I did write my first play for that slot. It was called Be Daring Now Miss Prism. It starred Corin Nelson, who became a television producer. And Beth Seriff, who became a television writer. Charlie Freeman made the papier mache oversized vegetables. He now does international work with China. The play was an absurd story about a disintegrating family. It was funny. The second act decayed into a dreamscape of circus types tormenting the remaining characters who did not die in a car crash in the first act. It was messy. But it was worth it.

I think the ballsy nature of Henry Miller was helpful, if not for structure, for verve.

Sometimes you make a mistake and it's a good one.

Read:

http://www.theparisreview.org/interviews/4597/the-art-of-fiction-no-28-henry-miller


Thursday, December 05, 2013

Midnight of My Soul

We're all adults here who stay up past midnight, right?

Today's quote:

In the 3AM of my soul, I am very joyous. It's the 11AM that needs some work...


Wednesday, December 04, 2013

So Up in Arms

Why people are so freaked by change is beyond me.

Drones delivering my packages? Sure! Why not?

Or a 3D Printer making a sex surrogate for a distant relation who has severe garlic breath and a body of boils?  Print it!

Self Driving Cars:  Sign me up pronto.

High Speed Rail:  Yesterday, please.

Nanobots that fix up my Kidneys? Where do I sign?

THC type drugs without the nasty dissolution of personality? Come on, The Netherlands!

Traveling around the world in less than an hour?  I can't wait.
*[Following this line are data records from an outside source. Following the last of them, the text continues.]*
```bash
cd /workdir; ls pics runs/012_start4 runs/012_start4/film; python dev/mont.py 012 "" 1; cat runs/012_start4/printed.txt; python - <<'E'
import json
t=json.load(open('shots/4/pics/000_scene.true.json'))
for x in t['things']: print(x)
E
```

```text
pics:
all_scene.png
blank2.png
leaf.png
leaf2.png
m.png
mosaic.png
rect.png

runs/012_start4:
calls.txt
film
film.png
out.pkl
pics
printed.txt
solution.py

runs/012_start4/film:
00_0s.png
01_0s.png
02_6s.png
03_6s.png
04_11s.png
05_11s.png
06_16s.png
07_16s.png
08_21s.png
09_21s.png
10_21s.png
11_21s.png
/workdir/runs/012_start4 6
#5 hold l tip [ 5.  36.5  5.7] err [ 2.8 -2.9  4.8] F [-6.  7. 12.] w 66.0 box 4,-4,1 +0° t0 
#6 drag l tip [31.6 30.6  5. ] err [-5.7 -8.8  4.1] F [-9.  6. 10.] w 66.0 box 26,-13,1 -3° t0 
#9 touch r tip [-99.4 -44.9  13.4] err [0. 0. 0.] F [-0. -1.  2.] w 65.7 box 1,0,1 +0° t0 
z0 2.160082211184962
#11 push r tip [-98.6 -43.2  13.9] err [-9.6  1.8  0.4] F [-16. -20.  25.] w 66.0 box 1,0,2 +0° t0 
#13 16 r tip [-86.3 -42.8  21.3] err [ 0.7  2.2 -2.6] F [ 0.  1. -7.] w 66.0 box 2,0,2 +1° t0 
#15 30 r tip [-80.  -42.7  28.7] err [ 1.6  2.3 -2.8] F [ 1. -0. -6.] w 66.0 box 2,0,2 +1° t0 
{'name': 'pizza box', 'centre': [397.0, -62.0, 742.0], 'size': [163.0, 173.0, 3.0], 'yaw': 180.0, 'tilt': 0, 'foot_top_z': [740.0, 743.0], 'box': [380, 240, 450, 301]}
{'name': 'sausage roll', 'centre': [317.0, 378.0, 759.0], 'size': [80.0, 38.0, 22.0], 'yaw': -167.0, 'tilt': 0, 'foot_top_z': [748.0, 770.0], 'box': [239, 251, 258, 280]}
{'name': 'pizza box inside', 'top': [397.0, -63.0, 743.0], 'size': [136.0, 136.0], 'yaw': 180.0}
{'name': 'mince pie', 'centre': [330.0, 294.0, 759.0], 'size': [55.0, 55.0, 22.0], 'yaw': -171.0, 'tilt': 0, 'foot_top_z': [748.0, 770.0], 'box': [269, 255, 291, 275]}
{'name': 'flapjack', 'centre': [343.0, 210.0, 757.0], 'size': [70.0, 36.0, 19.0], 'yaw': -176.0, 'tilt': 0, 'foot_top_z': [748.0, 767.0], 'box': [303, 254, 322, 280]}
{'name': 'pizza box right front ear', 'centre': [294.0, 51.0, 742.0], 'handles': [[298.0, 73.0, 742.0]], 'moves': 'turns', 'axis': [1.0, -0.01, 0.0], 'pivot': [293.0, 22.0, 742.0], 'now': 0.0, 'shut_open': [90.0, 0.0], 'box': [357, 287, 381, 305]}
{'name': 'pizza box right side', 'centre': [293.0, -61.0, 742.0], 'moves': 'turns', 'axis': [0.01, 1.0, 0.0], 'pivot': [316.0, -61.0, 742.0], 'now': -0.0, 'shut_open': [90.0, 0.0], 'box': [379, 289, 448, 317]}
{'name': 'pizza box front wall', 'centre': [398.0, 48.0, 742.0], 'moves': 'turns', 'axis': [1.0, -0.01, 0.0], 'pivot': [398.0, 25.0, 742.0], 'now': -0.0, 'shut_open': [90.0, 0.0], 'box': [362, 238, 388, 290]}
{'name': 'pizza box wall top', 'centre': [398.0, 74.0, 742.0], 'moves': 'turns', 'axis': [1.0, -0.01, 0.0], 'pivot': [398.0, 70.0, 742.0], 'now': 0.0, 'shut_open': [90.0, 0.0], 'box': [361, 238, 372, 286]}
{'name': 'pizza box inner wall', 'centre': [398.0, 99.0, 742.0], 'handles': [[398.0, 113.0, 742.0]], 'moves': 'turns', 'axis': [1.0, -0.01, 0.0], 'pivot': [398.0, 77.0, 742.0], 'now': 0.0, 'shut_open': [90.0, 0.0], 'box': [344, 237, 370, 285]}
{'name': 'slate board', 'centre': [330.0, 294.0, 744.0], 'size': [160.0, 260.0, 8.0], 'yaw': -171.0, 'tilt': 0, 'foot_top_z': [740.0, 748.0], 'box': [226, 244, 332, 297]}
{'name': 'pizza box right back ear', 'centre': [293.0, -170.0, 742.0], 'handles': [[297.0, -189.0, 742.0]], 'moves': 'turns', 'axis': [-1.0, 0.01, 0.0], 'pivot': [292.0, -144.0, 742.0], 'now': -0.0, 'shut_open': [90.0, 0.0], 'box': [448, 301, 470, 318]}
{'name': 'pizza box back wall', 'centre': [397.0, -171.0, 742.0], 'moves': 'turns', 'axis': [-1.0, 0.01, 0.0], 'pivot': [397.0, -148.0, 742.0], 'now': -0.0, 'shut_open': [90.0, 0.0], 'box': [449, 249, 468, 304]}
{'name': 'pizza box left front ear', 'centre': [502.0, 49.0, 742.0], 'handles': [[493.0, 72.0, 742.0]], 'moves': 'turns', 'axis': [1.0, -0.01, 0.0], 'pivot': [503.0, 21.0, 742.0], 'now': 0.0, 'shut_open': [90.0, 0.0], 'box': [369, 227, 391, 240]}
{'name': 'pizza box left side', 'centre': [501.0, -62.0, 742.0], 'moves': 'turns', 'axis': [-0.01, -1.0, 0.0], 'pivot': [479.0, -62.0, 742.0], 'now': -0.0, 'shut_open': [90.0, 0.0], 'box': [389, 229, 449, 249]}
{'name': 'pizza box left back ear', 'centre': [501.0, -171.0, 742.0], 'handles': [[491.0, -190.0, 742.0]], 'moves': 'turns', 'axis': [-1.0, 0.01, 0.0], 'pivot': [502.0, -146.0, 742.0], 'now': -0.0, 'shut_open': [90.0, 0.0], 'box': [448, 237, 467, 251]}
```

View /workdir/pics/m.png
All this talk about going back in time for romantic reasons is just nuts. When? Before penicillin? Or when all women were basically slaves? Or how about during the Black Plague or the eve of The First Great War?

Stop it, please.

Give me the future. Let it be as technical as it wants. And if the kids all stop being able to recognize facial expressions, well...maybe what's really going on is--we no longer need those facial expressions to be recognized.

There is such a fear. Even when someone invents a new word, you hear a rumbling and a cawing of aggressive indignation.
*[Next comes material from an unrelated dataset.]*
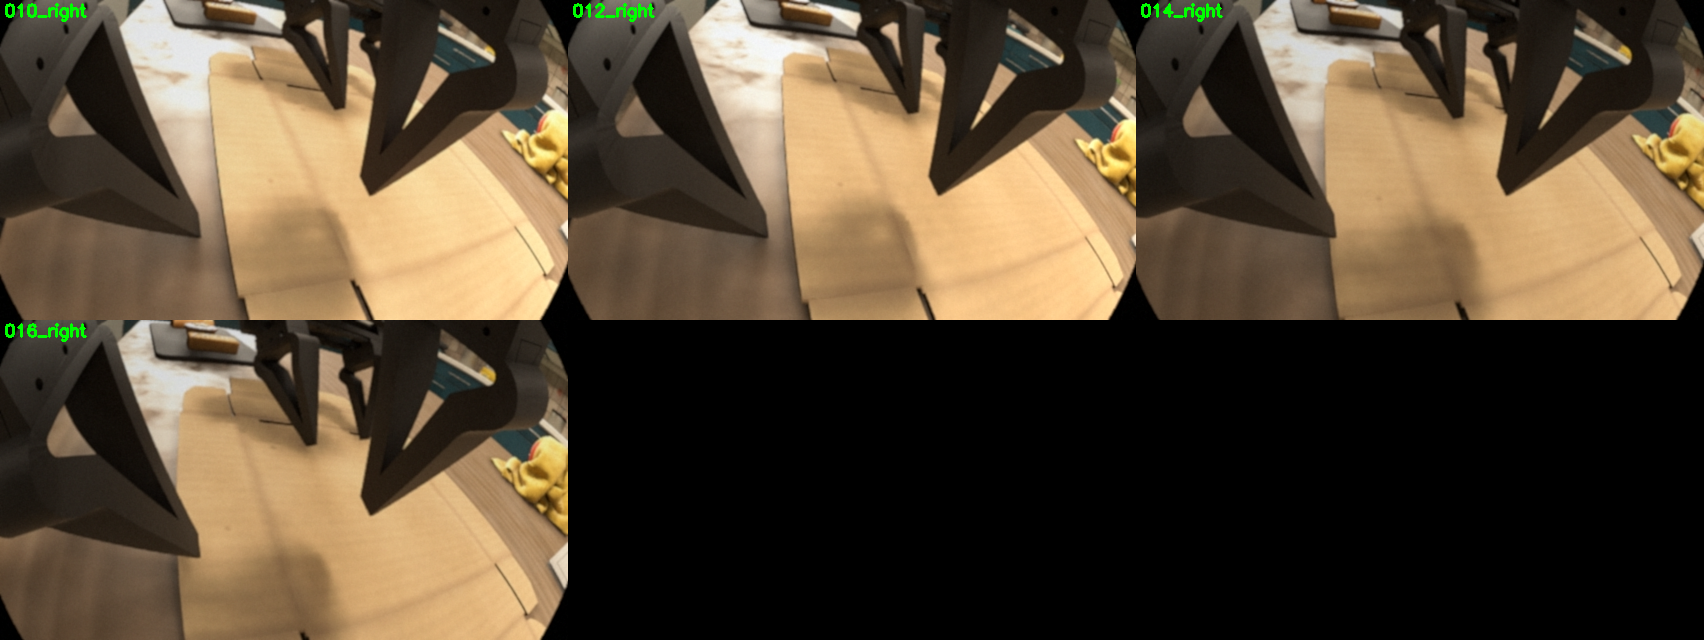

I say--let math and science win. The rest of the time---spend on ethics. Whatever is left, make the most beautiful art, please.

I.M.H.O.


Tuesday, December 03, 2013

I Do Believe It's Getting Better

Every day, more people sign up for insurance...and it's getting cheaper. They say.

You can shove your numbers at me or shove the numbers wherever you need to.

The thing is, this thing is happening. Instead of going ape with lawsuits, why not try something else, oh Indiana and Oklahoma? Why not let your people get their pap smears and appendixes out and basal cell carcinomas removed and hearts restarted and go fight for something else?

Like babies. You all love babies. Why not go invent an imitation uterus so you can raise unwanted fetuses in the privacy of your living rooms? Like sea horses in an aquarium? When they're ready, you can take them out and give them away.

Or really get Jesus into your schools by making sure every poor person is cared for.

Or create jobs by hiring anyone at all to do anything.

Or spend some time with an excel sheet and let the government know how they can spend less money on defense.

Go do something. Anything. Instead of throwing sand in the gears. In the end, do you really want to be known as the sandman?


Monday, December 02, 2013

Unsubscribe in 2014

I just spent an hour deleting crap-strewn emails in my inbox...because I hadn't been at my email, cleaning away, for the past six days...Thanksgiving and all.

We should not have to do that.

I hate to miss things. And all the garbage I get, I did at some point sign up for it. But now...slowly, I unsubscribe.

I think of all those years I lived before there were these interwebs coming at me. And I got so much more read. So much more written. So much more thought about. So much more time in my body and on the ground. Music. Etc.

Madness: Be gone.

I have to stand up to myself and be okay with missing stuff. Unsubscribing is the only way. My closets are next.